Understanding Power Cord Cabling in Data Centers

Even with cutting-edge servers, processors, and solid-state hard drives, data centers remain fully dependent on mains power and the power cords that supply it.

Cornerstones of the Data Center

Image Credit: Interpower

Mains Connections

Although the most recent CAT 8 copper ethernet cable streams data at extreme speeds, and the near-light-speed fiber optic cables continue to grow more resilient to harsh temperatures as their delicate bend radius increases, the foundation of all data centers is still the wall outlets supplying mains power, and the power cords plugged into those outlets to power hardware.

Connected Power

Whether network cabling is structured or unstructured, the need to add or replace existing integrated hardware connected to those cables is unavoidable. This includes equipment and devices such as servers, routers, switches, uninterrupted power supplies, external backups, monitors, and printers. It can also encompass sector-specific testing and research equipment equipped with native Ethernet ports and powered by alternating current.

Integrated Systems

Cords, including the Interpower^® NEMA 5-15 (5-20, 6-15, and 6-20) power cord, connect to the mains power, while the IEC connector end plugs into a server or the inlet on a power distribution unit (PDU) or an accessory power strip (APS). IEC Jumper cords can subsequently be connected to the PDU or APS to power equipment requiring integration within a single unit - or neighboring units or racks - to simplify architecture.

This integration may include a pod of servers, or routers, modems, and other critical equipment such as uninterrupted power supplies, external backups, monitors, and printers.

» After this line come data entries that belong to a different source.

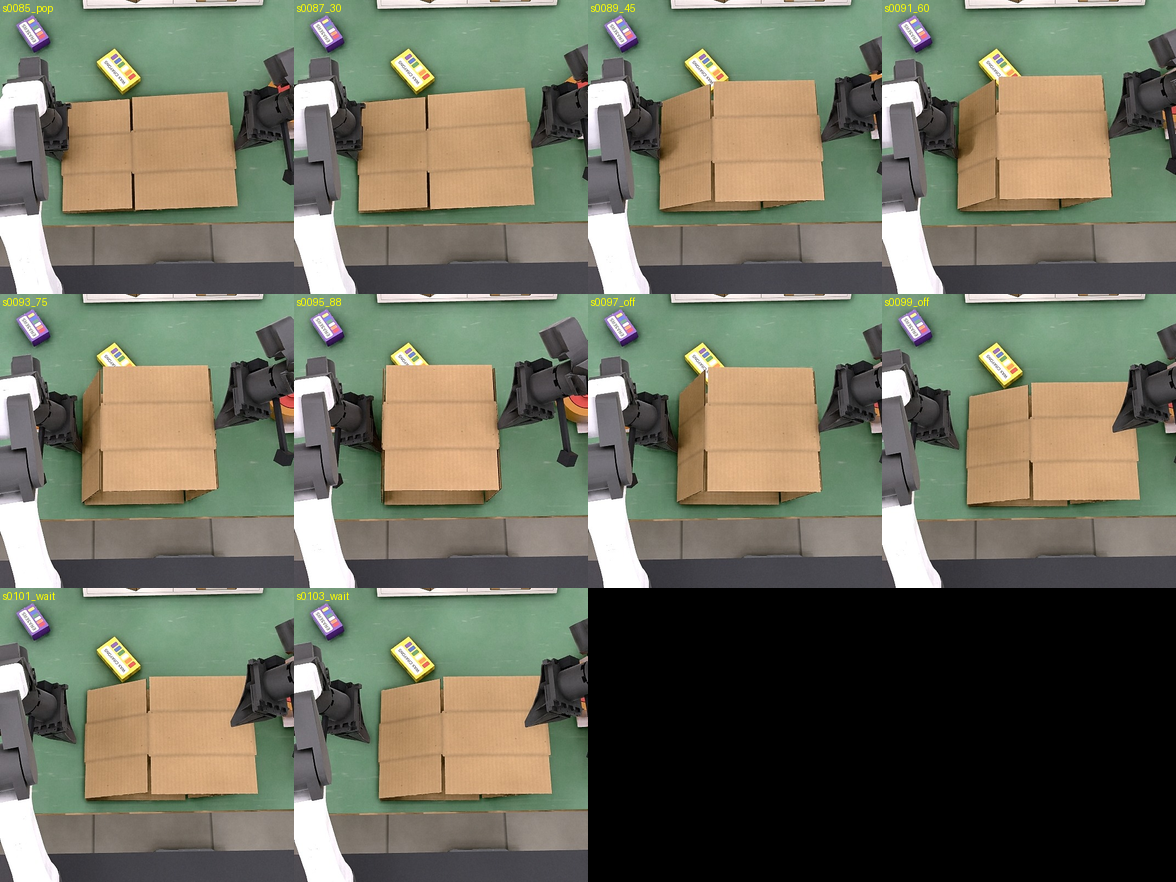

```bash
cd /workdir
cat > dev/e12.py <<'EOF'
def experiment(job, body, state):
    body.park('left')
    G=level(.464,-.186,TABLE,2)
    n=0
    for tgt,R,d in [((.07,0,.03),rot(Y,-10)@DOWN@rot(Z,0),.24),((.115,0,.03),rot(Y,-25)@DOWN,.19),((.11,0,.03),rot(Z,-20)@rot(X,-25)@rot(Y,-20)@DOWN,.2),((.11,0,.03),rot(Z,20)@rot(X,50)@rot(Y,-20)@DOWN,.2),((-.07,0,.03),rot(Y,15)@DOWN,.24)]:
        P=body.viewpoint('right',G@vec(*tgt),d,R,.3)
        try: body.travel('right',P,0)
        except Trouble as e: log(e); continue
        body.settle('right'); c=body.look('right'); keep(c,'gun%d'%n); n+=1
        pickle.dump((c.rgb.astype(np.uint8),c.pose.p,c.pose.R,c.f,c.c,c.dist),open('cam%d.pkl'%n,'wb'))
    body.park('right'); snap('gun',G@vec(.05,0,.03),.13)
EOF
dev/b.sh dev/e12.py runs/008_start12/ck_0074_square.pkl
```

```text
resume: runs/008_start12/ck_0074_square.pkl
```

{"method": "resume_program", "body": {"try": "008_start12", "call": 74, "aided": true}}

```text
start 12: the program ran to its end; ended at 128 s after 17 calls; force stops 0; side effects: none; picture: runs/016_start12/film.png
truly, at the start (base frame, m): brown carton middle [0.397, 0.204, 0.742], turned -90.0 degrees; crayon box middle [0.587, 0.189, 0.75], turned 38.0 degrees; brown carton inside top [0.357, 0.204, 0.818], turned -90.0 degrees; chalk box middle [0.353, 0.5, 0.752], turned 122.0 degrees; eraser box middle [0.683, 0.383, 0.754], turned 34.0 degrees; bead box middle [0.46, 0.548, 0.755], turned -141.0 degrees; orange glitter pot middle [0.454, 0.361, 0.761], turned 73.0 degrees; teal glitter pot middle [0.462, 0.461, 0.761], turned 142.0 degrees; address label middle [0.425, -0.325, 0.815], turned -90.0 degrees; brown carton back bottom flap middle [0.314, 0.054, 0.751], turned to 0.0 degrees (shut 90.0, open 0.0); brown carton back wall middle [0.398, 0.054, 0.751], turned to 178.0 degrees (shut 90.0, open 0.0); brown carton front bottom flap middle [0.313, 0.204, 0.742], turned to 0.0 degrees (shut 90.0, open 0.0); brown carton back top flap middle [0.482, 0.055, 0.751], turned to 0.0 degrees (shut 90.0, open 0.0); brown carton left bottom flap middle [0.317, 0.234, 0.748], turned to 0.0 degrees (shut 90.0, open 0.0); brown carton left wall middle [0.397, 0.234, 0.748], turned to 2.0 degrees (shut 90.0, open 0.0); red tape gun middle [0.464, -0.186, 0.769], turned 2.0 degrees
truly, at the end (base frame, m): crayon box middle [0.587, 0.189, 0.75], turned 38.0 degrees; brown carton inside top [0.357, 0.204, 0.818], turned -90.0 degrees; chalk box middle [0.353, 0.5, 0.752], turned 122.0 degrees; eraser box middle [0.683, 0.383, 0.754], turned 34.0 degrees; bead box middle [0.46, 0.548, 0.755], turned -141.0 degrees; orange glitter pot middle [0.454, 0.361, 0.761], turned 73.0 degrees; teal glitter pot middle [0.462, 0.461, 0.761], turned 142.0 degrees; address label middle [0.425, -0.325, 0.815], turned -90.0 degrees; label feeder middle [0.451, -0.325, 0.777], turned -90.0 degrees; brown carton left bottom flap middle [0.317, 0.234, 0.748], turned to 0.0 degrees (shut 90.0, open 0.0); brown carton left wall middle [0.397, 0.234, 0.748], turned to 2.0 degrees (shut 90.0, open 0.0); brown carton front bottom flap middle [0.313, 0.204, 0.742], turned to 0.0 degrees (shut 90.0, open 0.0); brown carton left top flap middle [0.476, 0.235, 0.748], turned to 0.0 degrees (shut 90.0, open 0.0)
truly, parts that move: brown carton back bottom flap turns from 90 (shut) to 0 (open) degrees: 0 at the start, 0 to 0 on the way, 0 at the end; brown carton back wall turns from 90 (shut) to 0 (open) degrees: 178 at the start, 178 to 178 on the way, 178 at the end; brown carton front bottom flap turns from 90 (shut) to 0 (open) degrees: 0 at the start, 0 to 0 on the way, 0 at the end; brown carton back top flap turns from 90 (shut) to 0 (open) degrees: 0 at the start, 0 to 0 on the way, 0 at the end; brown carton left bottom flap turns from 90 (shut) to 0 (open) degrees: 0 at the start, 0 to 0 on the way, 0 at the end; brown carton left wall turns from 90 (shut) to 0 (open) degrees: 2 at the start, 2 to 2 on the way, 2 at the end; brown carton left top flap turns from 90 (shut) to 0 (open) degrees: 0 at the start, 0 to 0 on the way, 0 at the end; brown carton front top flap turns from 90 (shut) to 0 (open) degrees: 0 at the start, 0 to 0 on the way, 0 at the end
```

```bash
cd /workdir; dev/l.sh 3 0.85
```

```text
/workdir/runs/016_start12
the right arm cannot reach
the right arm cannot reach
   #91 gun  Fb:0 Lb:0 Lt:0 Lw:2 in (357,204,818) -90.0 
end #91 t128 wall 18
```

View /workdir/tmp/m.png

It can also involve testing and research equipment.

Decreased Clutter Means Increased Safety

Even in data centers or offices containing a variety of wall outlets and longer cords to reach them, those longer cords can generate more EMI (more conductor length, more interference), potentially resulting in an unnecessary excess of wires that pose a tripping hazard.

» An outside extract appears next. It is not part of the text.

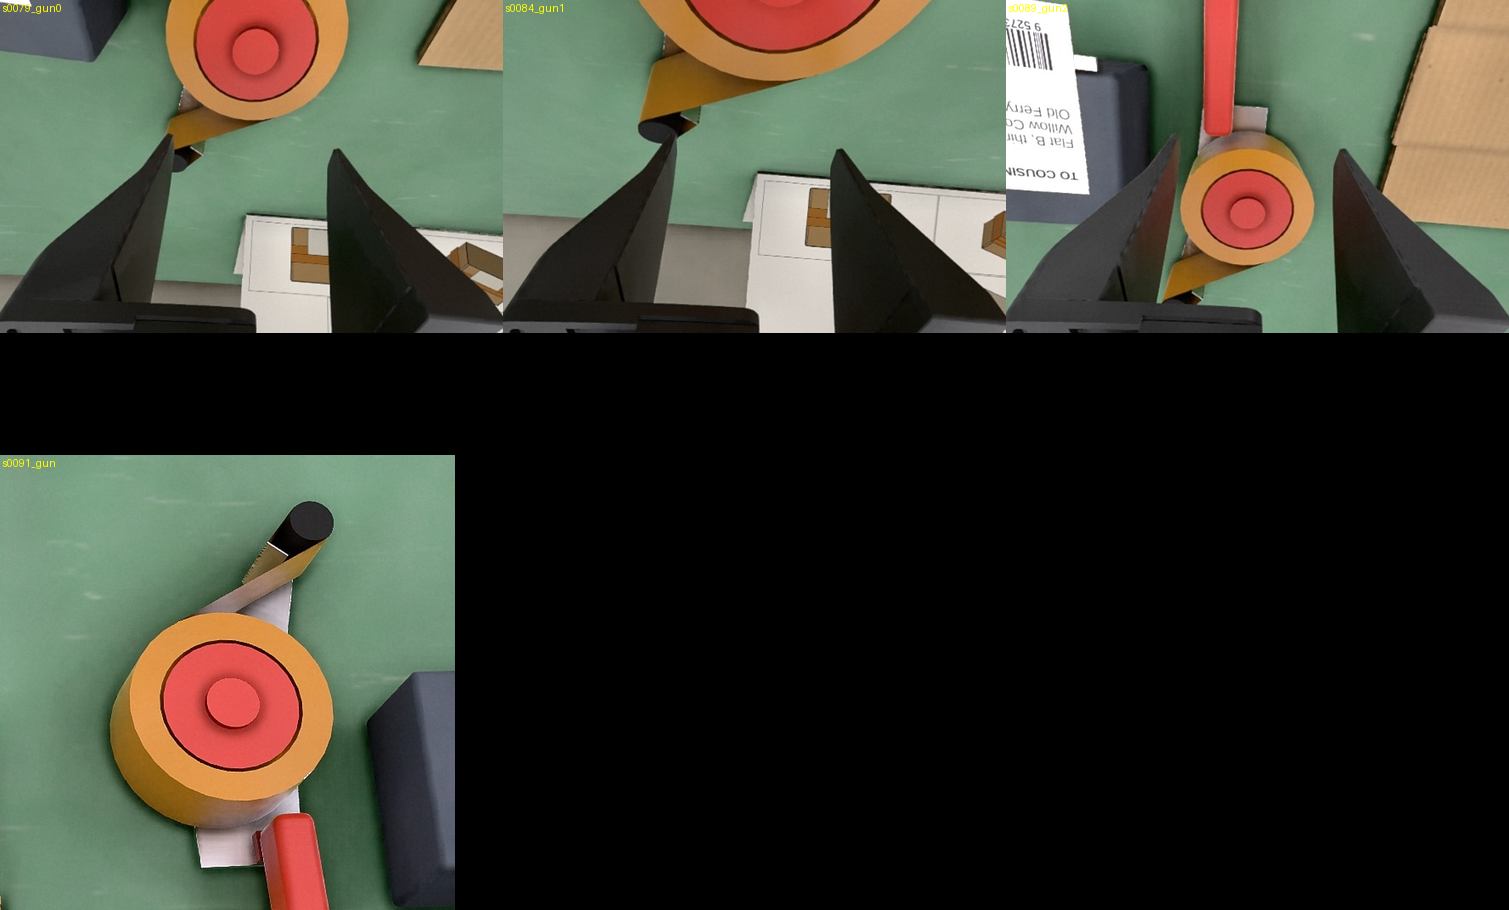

Any power cord exceeding 50 feet becomes derated and may present a fire hazard, as electrons push harder through the impedance to reach their destination.

Before Custom Length Cords.Image Credit: Interpower

After Custom Length Cords. Image Credit: Interpower

Data Centers Explained

There are several types of data centers, ranging from facilities that rent rack space for servers and Internet connectivity to those that deliver and manage software applications and maintenance, along with everything in between.

Hybrids within hybrids are common, and this paper outlines only a fraction of the functions these centers perform. A large proportion of these centers contain miles of power cords.

Edge Data Centers

Although edge data centers can be characterized in multiple ways, the term often refers to an organization’s data processing at the “edge” of its infrastructure or premises, such as an IT department within a corporate headquarters rather than a large data center.

Notably, edge centers may use various options offered by other data centers, including renting rack space or using cloud computing for storage or managed services.

Edge data centers are typically compact facilities operating within the immediate geographic regions of their end users. They commonly reside in their own buildings that house additional operations alongside their IT departments, much like smaller Enterprise data centers that maintain on-site IT operations.

These data centers facilitate content, maintenance, and service delivery with low latency owing to their dimensions and proximity to end users. Edge data centers are simpler to construct and network than larger facilities.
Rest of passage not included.